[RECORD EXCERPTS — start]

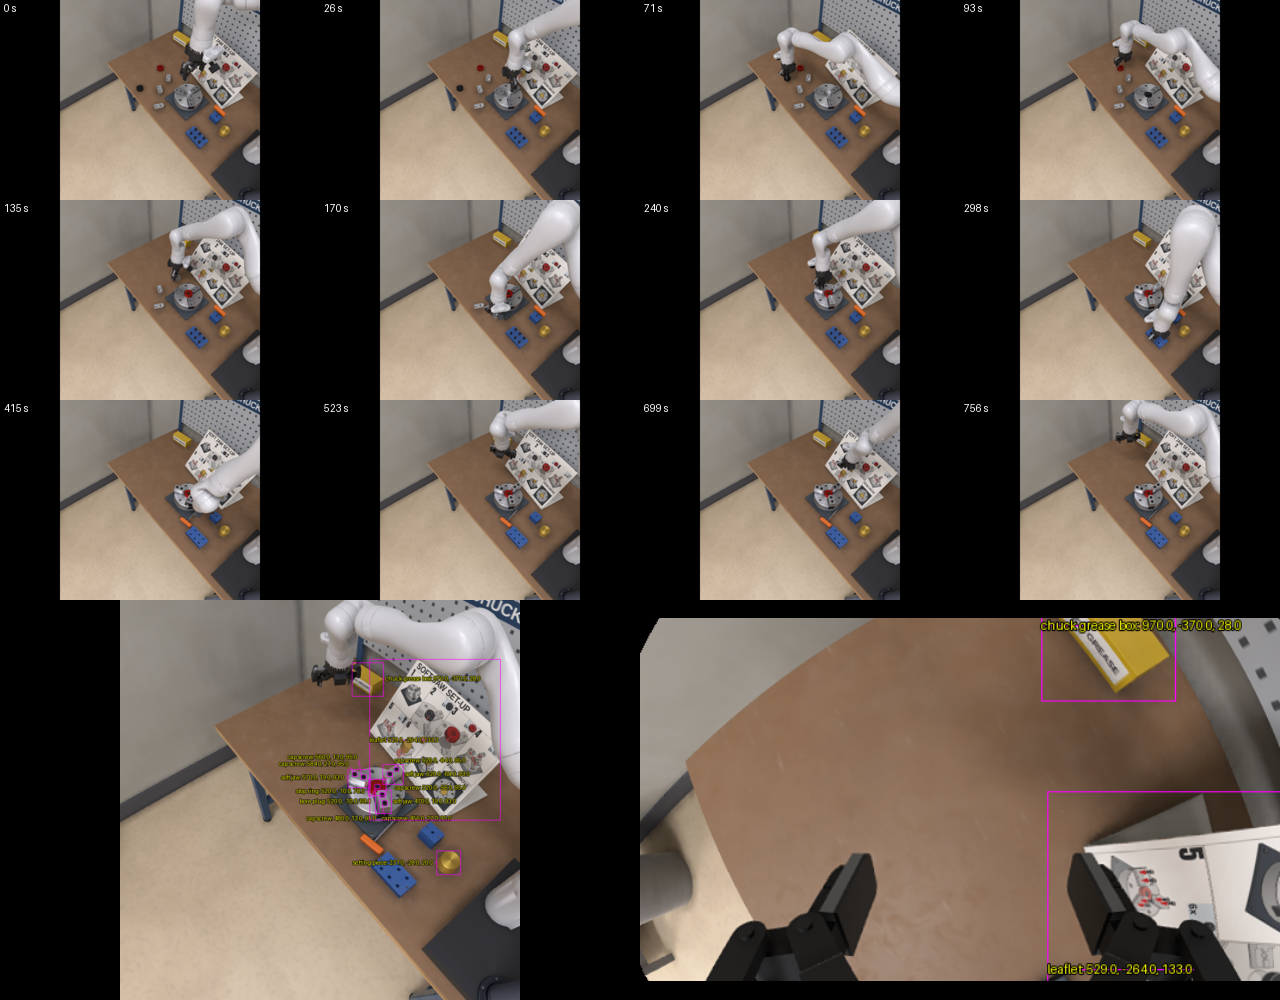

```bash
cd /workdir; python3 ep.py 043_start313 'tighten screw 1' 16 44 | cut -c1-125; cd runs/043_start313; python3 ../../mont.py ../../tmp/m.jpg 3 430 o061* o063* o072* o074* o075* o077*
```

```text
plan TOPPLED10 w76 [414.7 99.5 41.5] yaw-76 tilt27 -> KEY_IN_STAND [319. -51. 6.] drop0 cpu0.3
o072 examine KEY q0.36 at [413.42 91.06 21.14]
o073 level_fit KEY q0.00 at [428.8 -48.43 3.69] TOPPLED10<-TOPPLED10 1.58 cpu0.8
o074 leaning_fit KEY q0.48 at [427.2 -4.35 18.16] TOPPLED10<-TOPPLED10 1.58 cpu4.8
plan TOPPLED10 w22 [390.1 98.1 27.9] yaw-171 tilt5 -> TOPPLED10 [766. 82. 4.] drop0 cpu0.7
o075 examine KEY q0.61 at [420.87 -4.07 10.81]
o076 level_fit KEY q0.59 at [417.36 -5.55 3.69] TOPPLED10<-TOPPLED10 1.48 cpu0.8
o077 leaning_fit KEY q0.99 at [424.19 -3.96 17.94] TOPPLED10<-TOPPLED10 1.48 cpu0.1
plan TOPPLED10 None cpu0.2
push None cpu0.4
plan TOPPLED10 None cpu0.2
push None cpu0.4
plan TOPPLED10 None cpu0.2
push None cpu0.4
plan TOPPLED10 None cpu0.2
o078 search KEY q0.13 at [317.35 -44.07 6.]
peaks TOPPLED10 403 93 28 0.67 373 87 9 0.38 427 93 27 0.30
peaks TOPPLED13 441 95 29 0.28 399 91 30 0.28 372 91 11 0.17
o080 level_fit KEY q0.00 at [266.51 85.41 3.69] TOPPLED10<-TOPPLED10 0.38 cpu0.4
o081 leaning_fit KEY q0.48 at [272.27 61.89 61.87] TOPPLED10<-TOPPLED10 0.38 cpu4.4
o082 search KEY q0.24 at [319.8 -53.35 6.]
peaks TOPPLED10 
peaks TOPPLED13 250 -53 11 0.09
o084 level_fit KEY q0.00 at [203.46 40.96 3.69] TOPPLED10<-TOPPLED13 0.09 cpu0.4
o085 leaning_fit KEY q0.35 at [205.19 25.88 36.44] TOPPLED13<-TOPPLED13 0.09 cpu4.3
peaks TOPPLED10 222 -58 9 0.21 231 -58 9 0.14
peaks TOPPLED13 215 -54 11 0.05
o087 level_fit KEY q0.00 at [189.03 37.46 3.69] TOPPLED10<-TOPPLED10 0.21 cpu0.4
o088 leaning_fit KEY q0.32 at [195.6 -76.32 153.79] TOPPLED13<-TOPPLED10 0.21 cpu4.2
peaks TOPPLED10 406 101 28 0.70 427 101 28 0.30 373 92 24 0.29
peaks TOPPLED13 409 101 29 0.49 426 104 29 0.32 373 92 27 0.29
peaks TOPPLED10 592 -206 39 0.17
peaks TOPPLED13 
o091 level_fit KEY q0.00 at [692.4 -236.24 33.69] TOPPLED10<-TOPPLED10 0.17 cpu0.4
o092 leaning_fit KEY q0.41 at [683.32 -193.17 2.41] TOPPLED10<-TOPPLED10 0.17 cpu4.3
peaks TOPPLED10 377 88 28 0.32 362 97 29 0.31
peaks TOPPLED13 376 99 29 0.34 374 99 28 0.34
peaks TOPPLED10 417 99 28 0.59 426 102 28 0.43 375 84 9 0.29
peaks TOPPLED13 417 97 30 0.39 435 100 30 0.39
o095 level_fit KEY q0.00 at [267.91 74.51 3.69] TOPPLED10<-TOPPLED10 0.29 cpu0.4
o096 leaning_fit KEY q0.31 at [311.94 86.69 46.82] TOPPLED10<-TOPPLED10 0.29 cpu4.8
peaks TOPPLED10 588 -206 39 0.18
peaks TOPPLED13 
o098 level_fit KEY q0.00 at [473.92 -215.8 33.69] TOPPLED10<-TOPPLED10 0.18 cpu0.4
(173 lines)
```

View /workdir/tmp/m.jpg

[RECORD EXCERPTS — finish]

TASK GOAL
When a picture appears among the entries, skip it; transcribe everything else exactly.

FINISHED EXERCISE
```bash
cd /workdir; python3 ep.py 043_start313 'tighten screw 1' 16 44 | cut -c1-125; cd runs/043_start313; python3 ../../mont.py ../../tmp/m.jpg 3 430 o061* o063* o072* o074* o075* o077*
```

```text
plan TOPPLED10 w76 [414.7 99.5 41.5] yaw-76 tilt27 -> KEY_IN_STAND [319. -51. 6.] drop0 cpu0.3
o072 examine KEY q0.36 at [413.42 91.06 21.14]
o073 level_fit KEY q0.00 at [428.8 -48.43 3.69] TOPPLED10<-TOPPLED10 1.58 cpu0.8
o074 leaning_fit KEY q0.48 at [427.2 -4.35 18.16] TOPPLED10<-TOPPLED10 1.58 cpu4.8
plan TOPPLED10 w22 [390.1 98.1 27.9] yaw-171 tilt5 -> TOPPLED10 [766. 82. 4.] drop0 cpu0.7
o075 examine KEY q0.61 at [420.87 -4.07 10.81]
o076 level_fit KEY q0.59 at [417.36 -5.55 3.69] TOPPLED10<-TOPPLED10 1.48 cpu0.8
o077 leaning_fit KEY q0.99 at [424.19 -3.96 17.94] TOPPLED10<-TOPPLED10 1.48 cpu0.1
plan TOPPLED10 None cpu0.2
push None cpu0.4
plan TOPPLED10 None cpu0.2
push None cpu0.4
plan TOPPLED10 None cpu0.2
push None cpu0.4
plan TOPPLED10 None cpu0.2
o078 search KEY q0.13 at [317.35 -44.07 6.]
peaks TOPPLED10 403 93 28 0.67 373 87 9 0.38 427 93 27 0.30
peaks TOPPLED13 441 95 29 0.28 399 91 30 0.28 372 91 11 0.17
o080 level_fit KEY q0.00 at [266.51 85.41 3.69] TOPPLED10<-TOPPLED10 0.38 cpu0.4
o081 leaning_fit KEY q0.48 at [272.27 61.89 61.87] TOPPLED10<-TOPPLED10 0.38 cpu4.4
o082 search KEY q0.24 at [319.8 -53.35 6.]
peaks TOPPLED10 
peaks TOPPLED13 250 -53 11 0.09
o084 level_fit KEY q0.00 at [203.46 40.96 3.69] TOPPLED10<-TOPPLED13 0.09 cpu0.4
o085 leaning_fit KEY q0.35 at [205.19 25.88 36.44] TOPPLED13<-TOPPLED13 0.09 cpu4.3
peaks TOPPLED10 222 -58 9 0.21 231 -58 9 0.14
peaks TOPPLED13 215 -54 11 0.05
o087 level_fit KEY q0.00 at [189.03 37.46 3.69] TOPPLED10<-TOPPLED10 0.21 cpu0.4
o088 leaning_fit KEY q0.32 at [195.6 -76.32 153.79] TOPPLED13<-TOPPLED10 0.21 cpu4.2
peaks TOPPLED10 406 101 28 0.70 427 101 28 0.30 373 92 24 0.29
peaks TOPPLED13 409 101 29 0.49 426 104 29 0.32 373 92 27 0.29
peaks TOPPLED10 592 -206 39 0.17
peaks TOPPLED13 
o091 level_fit KEY q0.00 at [692.4 -236.24 33.69] TOPPLED10<-TOPPLED10 0.17 cpu0.4
o092 leaning_fit KEY q0.41 at [683.32 -193.17 2.41] TOPPLED10<-TOPPLED10 0.17 cpu4.3
peaks TOPPLED10 377 88 28 0.32 362 97 29 0.31
peaks TOPPLED13 376 99 29 0.34 374 99 28 0.34
peaks TOPPLED10 417 99 28 0.59 426 102 28 0.43 375 84 9 0.29
peaks TOPPLED13 417 97 30 0.39 435 100 30 0.39
o095 level_fit KEY q0.00 at [267.91 74.51 3.69] TOPPLED10<-TOPPLED10 0.29 cpu0.4
o096 leaning_fit KEY q0.31 at [311.94 86.69 46.82] TOPPLED10<-TOPPLED10 0.29 cpu4.8
peaks TOPPLED10 588 -206 39 0.18
peaks TOPPLED13 
o098 level_fit KEY q0.00 at [473.92 -215.8 33.69] TOPPLED10<-TOPPLED10 0.18 cpu0.4
(173 lines)
```

View /workdir/tmp/m.jpg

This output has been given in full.